Une grande bibliothèque était posée en face, et elle était remplie de tout un tas de bibelots autre que des livres. Il y avait sur l’une des étagères une impressionnante collection de pierre de toute forme et couleur qui semblait plus ou moins rare. Les fenêtres étaient recouvertes d’un store qui tamisait la faible lumière du jour et les placards étaient tous ouverts, montrant un rangement aléatoire des vêtements contrairement aux collections exposées dans la bibliothèque.
Elle m’invita à m’assoir, mais il n’y avait pas de canapé, juste une multitude de coussins posés directement sur un tapis moelleux, avec des couvertures entassées là comme pour construire un nid. Finalement j’aperçus une chaise de bureau recouverte de vêtement et mis posa délicatement.
— Merci de m’inviter, finis-je par dire avec précaution. Mais tu sais, pour être honnête, ce n’est pas toi que je venais voir. Je veux dire… enfin… je ne te connais même pas. Mais, je suis ravie d’être là, ne t’en fais pas.
Elle s’essaya sur un épais coussin en face de moi, les jambes pliées en tailleur et elle se mit à rire. Elle avait un rire surprenant, un peu vexant dans sa tonalité, et dans sa manière de mettre la main devant sa bouche comme pour l’étouffer. Mais ses yeux doux étaient une pommade qui guérissait de ce petit coup.

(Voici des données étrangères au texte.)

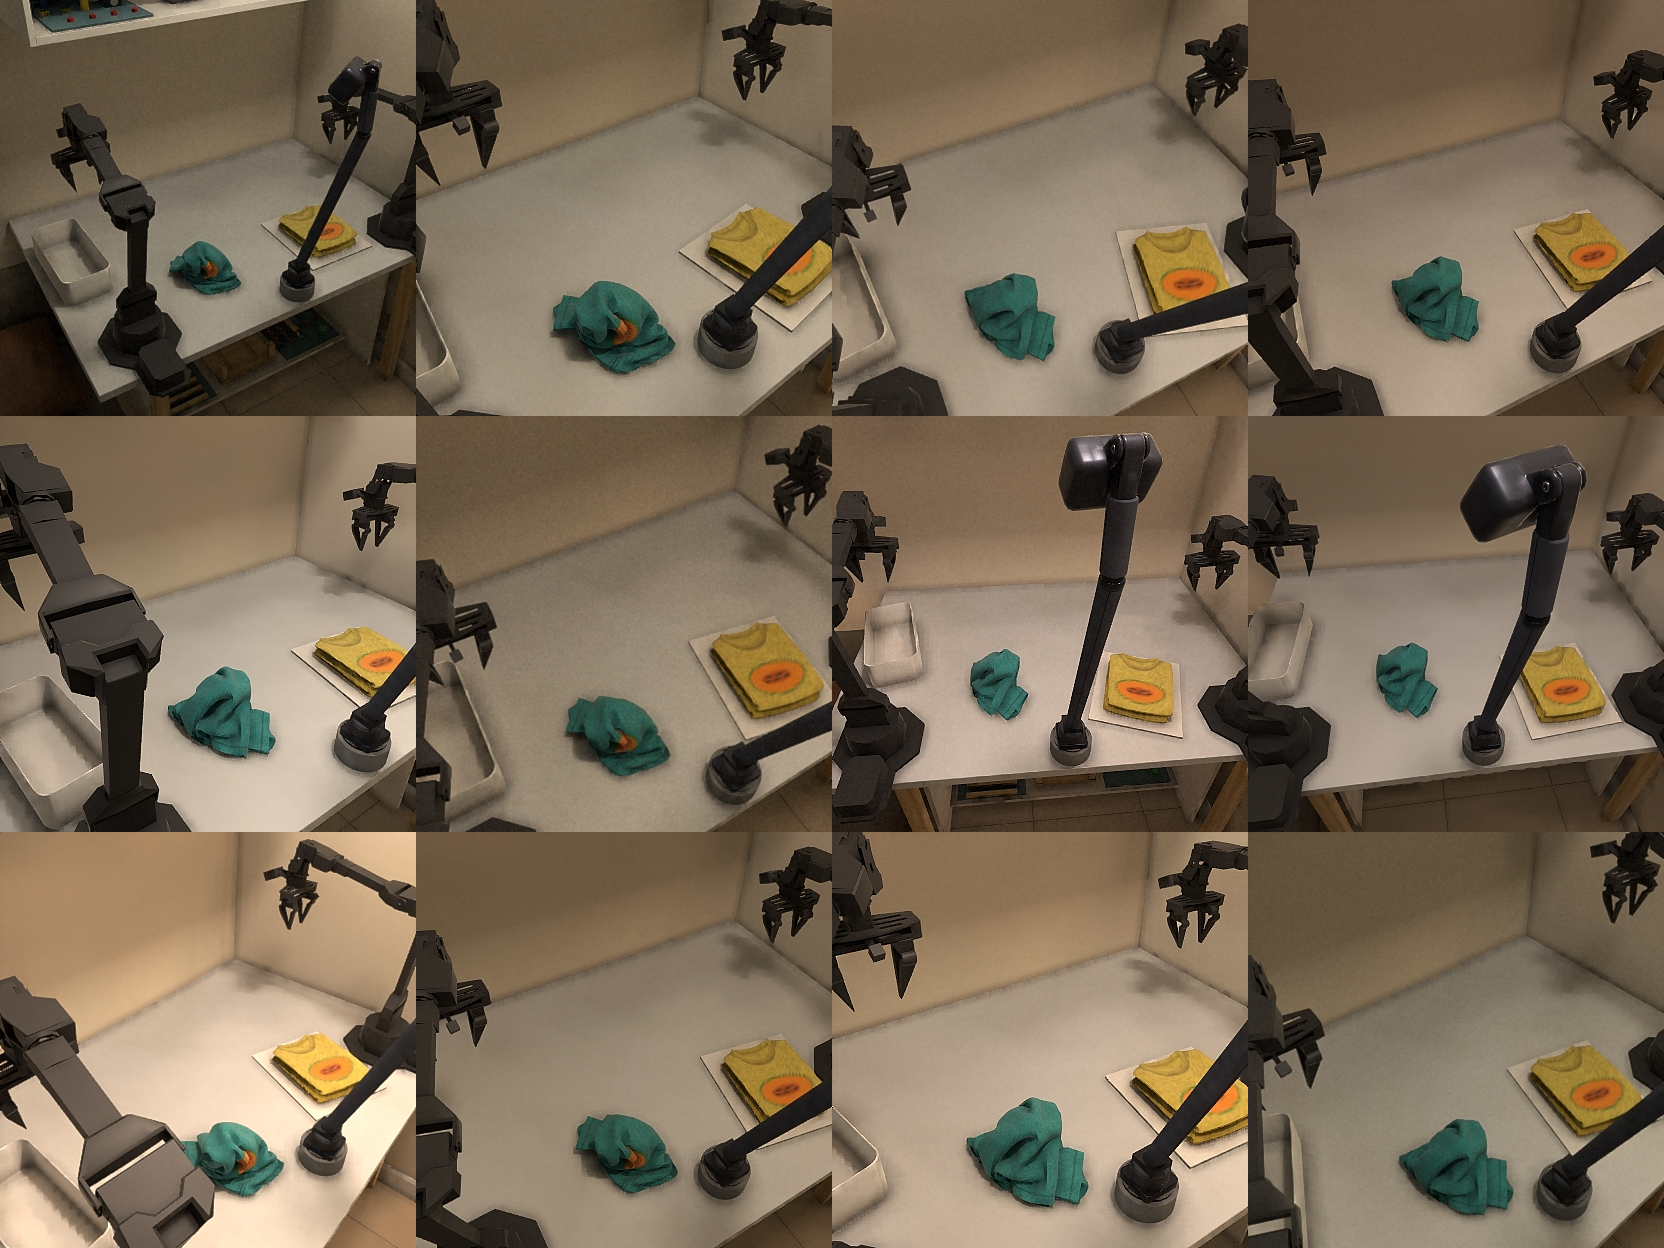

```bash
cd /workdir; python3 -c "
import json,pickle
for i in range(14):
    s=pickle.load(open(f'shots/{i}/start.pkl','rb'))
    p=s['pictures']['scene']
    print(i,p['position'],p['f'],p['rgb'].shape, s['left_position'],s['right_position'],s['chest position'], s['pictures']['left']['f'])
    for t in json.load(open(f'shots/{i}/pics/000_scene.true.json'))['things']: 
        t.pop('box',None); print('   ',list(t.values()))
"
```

— Tu peux m’appeler Blue si tu veux. C’est comme ça que m’appellent mes amis. Et toi, c’est comment ? demanda-t-elle.
Je me présentai timidement, surpris d’être déjà considéré comme un ami qui méritait de l’appeler par son surnom alors même que j’ignorais son véritable nom. Si proche, et pourtant si loin. Il y avait là-dedans quelque chose de dérangeant, dans la façon lunaire dont les choses se passaient.
— Voilà, maintenant, nous nous connaissons, dit-elle amusée.

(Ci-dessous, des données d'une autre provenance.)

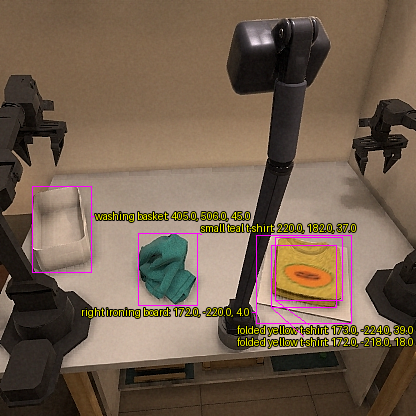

Pourtant, une mystérieuse curiosité me poussait à continuer cette conversation illogique, avec la sensation étrange d’un jeu de hasard que je gagnais sans cesse, sans comprendre pourquoi ni comment. Cette même force m’attirait.
Blue se leva pour chercher deux tasses. Elle me proposa alors un thé au citron, chose que j’acceptai également.
— Je sais bien que tu n’es pas là pour moi, dit-elle par-dessus le bruit du robinet qui remplissait la bouilloire. C’est que je te voyais par le judas de ma porte, perdu dans ce grand couloir. Alors je me suis dit que peut-être tu avais besoin d’aide. Je n’avais rien de prévu ce soir, alors ça ne me dérange pas du tout de discuter avec toi. Je peux être un peu comme ta confidente si tu veux.
— Tu surveilles souvent devant ta porte par le judas ? demandai-je, avec un peu de provocation en réponse à son aveu.
— Seulement quand des garçons rôdent devant les portes des filles, répondit-elle presque immédiatement. Puis elle me tira la langue.
— Et alors seulement, tu les fais entrer chez toi ? finis-je par dire, en souriant avec une confiance bien trop grande que je ne savais pas posséder. Phrase que je regrettai immédiatement après l’avoir prononcée, tant elle était critique de mon hôte, qui, aussi étrange, paraissait-elle, m’était venue en aide.
— Et alors, répéta-t-elle lentement, je les fais entrer chez moi, c’est exactement ça.
Puis elle rit de son rire bruyant et ajouta avec un sourire amical :
— T’es un petit malin, toi. J’aime bien.
Je venais alors de faire connaissance avec Blue.